Peu importe la formation pourvu qu’on ait le diplôme
Quand on revoit la lutte féroce de ces pseudo-militants pour arracher au conseil scientifique de l’institution le droit pour les étudiants de connaître, pour chaque module, une semaine avant chaque session (sic !), la matière de l’examen et, suprême gâterie, la question objet de l’évaluation semestrielle au cas où le module ne comporterait qu’une seule matière, on ne peut faire que ce constat affligeant: «le bon sens n’est pas la chose du monde la mieux partagée à l’UGET, ou pour le moins, au sein de son bureau exécutif et du bureau fédéral de la Faculté des lettres, des arts et des humanités de la Manouba». On peut même affirmer, sans risque de caricature, que ces pseudo-militants sont partisans du moindre effort et qu’ils déclinent à qui mieux mieux l’une des devises chères aux fainéants : «Peu importe la formation pourvu qu’on ait le diplôme».

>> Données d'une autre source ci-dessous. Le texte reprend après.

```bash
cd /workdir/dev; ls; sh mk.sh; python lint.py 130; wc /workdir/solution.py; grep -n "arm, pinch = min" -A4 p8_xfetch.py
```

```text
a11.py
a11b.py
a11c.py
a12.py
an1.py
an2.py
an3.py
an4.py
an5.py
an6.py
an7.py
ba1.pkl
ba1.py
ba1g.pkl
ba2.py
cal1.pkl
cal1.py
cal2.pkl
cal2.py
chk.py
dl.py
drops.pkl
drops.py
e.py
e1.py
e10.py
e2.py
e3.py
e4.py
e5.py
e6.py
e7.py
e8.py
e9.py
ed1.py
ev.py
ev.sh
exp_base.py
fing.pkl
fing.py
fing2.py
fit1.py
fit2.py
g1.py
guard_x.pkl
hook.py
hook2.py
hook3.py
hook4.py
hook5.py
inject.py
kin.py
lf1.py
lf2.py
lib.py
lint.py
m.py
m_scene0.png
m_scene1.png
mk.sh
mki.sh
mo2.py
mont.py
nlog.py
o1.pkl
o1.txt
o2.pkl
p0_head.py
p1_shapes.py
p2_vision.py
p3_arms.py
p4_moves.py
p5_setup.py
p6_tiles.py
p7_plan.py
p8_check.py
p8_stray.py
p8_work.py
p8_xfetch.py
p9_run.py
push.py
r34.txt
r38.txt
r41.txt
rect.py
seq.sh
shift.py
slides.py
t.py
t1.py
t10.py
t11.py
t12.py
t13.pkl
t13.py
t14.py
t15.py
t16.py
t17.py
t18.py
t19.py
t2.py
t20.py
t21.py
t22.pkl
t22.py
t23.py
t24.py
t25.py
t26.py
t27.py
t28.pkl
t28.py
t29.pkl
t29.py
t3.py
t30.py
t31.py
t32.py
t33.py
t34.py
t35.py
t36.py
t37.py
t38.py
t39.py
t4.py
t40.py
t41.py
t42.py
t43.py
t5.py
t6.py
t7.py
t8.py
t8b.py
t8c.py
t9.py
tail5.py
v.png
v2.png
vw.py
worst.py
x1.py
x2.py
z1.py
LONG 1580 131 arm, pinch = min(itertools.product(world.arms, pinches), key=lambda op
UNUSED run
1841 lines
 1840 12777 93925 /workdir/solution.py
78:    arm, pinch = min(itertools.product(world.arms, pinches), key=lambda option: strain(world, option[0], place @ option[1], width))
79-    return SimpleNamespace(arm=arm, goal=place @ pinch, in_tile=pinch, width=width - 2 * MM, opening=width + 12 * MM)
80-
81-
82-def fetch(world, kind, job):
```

La lettre et l’esprit d’une circulaire ministérielle
Il est vrai que les étudiants de certaines disciplines sont astreints à une charge de travail très importante pendant les révisions et durant le semestre en raison de la surcharge d’examens que leur imposent les textes juridiques relatifs aux conditions d’obtention du diplôme national de la licence pour ces disciplines. Mais ce constat ne concerne très peu les lettres ou les sciences humaines. A titre d’exemple certains étudiants de la première année, dans certaines licences, passent dix épreuves de contrôle continu et autant d’épreuves d’examen pendant chaque semestre alors que ceux des lettres et sciences humaines en passent moins de la moitié.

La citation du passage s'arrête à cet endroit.